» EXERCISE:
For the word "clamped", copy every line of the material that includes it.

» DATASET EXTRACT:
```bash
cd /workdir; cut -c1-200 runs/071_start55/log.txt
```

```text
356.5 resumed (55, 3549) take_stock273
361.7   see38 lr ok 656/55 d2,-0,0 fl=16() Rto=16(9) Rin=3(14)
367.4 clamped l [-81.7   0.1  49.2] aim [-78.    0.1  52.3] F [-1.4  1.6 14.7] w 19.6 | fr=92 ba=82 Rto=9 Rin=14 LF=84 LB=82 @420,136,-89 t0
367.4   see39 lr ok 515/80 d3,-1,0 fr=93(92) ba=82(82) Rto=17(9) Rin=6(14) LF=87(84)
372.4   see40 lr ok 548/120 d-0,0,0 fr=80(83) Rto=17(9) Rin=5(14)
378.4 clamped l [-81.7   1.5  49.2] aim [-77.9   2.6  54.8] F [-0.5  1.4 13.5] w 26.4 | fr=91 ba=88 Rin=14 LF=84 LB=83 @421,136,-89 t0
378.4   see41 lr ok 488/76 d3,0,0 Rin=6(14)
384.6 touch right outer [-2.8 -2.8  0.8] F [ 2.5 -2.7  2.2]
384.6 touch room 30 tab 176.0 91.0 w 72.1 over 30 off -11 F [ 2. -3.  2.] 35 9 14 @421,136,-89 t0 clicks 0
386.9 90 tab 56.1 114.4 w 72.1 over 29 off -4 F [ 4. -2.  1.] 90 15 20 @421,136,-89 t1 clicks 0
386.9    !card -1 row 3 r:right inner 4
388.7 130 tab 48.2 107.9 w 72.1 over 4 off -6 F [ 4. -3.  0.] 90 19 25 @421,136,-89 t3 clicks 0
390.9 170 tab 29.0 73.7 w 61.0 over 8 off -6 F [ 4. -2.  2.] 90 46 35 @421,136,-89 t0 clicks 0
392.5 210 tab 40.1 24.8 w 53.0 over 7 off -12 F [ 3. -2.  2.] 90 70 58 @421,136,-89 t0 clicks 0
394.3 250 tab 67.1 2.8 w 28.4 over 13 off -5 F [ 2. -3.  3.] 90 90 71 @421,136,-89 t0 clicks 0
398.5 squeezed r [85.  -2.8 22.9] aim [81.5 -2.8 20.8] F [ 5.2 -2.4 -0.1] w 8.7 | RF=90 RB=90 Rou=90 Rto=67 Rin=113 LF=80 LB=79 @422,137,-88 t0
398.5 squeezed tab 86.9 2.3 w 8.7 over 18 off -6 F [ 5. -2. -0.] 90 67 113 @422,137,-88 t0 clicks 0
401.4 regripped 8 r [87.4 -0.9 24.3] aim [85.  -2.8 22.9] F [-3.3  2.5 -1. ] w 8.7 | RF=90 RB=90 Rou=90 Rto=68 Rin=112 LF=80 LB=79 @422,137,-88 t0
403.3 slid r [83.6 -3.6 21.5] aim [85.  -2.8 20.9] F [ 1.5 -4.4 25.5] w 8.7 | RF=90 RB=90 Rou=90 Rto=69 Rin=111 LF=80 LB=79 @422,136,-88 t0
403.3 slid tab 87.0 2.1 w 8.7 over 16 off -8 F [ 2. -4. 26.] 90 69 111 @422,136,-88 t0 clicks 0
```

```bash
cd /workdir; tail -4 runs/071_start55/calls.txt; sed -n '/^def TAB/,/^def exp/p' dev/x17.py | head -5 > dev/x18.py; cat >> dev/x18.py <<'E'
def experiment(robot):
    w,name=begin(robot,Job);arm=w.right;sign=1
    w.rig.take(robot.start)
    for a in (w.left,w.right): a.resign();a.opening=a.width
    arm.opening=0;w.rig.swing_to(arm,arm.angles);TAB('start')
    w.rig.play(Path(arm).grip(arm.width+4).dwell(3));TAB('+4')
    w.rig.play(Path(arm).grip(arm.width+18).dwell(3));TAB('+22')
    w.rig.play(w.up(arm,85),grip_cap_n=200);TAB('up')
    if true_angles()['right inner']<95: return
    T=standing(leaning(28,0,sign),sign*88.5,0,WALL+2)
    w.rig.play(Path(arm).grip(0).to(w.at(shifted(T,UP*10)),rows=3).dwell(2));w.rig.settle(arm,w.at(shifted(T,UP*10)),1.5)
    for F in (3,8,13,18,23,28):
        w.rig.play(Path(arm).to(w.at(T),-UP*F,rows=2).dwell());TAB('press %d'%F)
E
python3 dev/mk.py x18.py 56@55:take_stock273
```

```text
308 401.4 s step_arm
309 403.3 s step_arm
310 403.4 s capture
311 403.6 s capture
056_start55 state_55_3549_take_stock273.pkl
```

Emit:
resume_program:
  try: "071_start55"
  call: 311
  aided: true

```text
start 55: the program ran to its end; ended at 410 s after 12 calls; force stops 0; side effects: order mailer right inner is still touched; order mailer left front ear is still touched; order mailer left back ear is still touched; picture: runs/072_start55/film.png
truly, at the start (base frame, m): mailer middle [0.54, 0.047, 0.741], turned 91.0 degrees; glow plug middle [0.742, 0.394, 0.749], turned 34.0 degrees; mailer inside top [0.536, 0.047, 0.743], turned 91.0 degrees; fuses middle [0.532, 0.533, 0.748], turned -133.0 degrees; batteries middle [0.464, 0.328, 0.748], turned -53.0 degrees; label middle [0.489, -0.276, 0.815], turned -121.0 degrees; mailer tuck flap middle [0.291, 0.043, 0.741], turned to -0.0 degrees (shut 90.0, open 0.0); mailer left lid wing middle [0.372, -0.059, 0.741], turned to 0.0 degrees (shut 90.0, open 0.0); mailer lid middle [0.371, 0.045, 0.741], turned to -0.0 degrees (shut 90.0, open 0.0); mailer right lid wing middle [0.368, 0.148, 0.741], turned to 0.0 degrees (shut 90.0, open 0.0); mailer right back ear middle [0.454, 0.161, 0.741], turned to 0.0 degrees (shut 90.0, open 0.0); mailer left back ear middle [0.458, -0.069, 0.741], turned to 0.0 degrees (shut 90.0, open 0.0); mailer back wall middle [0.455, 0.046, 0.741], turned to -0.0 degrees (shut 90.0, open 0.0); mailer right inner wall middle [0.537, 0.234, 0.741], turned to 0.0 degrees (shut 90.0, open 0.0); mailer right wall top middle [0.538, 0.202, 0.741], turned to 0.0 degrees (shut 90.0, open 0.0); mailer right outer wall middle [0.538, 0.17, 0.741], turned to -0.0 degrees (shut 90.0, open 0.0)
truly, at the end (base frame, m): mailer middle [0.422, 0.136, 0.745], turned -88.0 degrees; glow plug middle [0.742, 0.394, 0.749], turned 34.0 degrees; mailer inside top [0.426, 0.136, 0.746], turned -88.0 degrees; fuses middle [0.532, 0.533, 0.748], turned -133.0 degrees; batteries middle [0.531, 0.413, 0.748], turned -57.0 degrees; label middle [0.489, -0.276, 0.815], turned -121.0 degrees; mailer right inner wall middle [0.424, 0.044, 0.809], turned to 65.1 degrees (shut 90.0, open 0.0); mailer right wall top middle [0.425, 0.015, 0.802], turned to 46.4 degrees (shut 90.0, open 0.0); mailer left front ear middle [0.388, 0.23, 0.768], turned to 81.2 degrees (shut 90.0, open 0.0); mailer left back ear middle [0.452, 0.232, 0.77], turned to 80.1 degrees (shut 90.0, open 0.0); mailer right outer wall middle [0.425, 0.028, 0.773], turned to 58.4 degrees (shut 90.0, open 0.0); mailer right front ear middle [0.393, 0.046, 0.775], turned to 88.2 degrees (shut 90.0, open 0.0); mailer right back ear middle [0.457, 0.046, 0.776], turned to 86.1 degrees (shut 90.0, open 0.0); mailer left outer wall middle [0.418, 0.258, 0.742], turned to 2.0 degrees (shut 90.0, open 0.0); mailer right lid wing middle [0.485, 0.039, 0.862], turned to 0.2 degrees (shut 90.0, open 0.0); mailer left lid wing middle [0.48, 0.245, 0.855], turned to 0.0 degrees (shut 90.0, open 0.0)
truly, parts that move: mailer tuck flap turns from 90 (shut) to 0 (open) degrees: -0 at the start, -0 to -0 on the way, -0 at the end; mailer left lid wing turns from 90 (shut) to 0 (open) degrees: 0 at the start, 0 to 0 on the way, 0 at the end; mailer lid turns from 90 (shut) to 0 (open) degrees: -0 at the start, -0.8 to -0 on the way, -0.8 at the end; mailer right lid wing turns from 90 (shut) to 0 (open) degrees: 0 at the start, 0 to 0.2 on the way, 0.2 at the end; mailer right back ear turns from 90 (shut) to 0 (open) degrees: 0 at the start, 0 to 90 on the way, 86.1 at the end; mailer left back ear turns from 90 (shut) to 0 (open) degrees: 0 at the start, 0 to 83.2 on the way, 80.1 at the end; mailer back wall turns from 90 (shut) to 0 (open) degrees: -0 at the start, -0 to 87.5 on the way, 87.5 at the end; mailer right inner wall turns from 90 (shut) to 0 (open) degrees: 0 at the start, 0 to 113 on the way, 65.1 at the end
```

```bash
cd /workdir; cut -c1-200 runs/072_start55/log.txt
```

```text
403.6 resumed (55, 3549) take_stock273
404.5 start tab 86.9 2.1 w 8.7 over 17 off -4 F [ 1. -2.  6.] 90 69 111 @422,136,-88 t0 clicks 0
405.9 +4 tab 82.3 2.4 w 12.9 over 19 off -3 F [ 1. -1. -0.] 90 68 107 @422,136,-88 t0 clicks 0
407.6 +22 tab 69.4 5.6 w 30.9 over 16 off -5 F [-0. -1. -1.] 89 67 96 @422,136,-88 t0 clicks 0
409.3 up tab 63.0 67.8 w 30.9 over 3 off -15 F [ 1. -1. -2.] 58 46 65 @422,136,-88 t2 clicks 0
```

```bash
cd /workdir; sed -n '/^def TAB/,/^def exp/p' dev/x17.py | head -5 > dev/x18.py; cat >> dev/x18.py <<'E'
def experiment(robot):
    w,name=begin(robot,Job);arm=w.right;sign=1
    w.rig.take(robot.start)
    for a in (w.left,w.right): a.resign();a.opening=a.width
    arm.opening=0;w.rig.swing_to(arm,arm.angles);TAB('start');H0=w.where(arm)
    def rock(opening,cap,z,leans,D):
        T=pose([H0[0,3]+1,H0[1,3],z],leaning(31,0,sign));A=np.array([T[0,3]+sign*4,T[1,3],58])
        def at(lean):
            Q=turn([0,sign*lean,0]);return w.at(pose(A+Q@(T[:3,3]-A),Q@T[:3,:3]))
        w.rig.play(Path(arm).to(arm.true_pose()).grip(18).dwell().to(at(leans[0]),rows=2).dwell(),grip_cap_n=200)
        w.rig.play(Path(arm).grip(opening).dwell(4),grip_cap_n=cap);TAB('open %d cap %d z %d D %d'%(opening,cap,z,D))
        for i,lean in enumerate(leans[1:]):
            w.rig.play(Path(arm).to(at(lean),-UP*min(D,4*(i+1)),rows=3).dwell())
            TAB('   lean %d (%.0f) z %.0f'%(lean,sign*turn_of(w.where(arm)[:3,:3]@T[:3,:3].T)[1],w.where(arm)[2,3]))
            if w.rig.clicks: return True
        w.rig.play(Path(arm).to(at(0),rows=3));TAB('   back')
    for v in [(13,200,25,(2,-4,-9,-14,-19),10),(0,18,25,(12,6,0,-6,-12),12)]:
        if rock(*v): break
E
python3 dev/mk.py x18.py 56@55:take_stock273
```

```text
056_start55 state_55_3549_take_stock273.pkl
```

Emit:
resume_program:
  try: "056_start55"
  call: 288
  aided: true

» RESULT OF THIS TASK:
367.4 clamped l [-81.7   0.1  49.2] aim [-78.    0.1  52.3] F [-1.4  1.6 14.7] w 19.6 | fr=92 ba=82 Rto=9 Rin=14 LF=84 LB=82 @420,136,-89 t0
378.4 clamped l [-81.7   1.5  49.2] aim [-77.9   2.6  54.8] F [-0.5  1.4 13.5] w 26.4 | fr=91 ba=88 Rin=14 LF=84 LB=83 @421,136,-89 t0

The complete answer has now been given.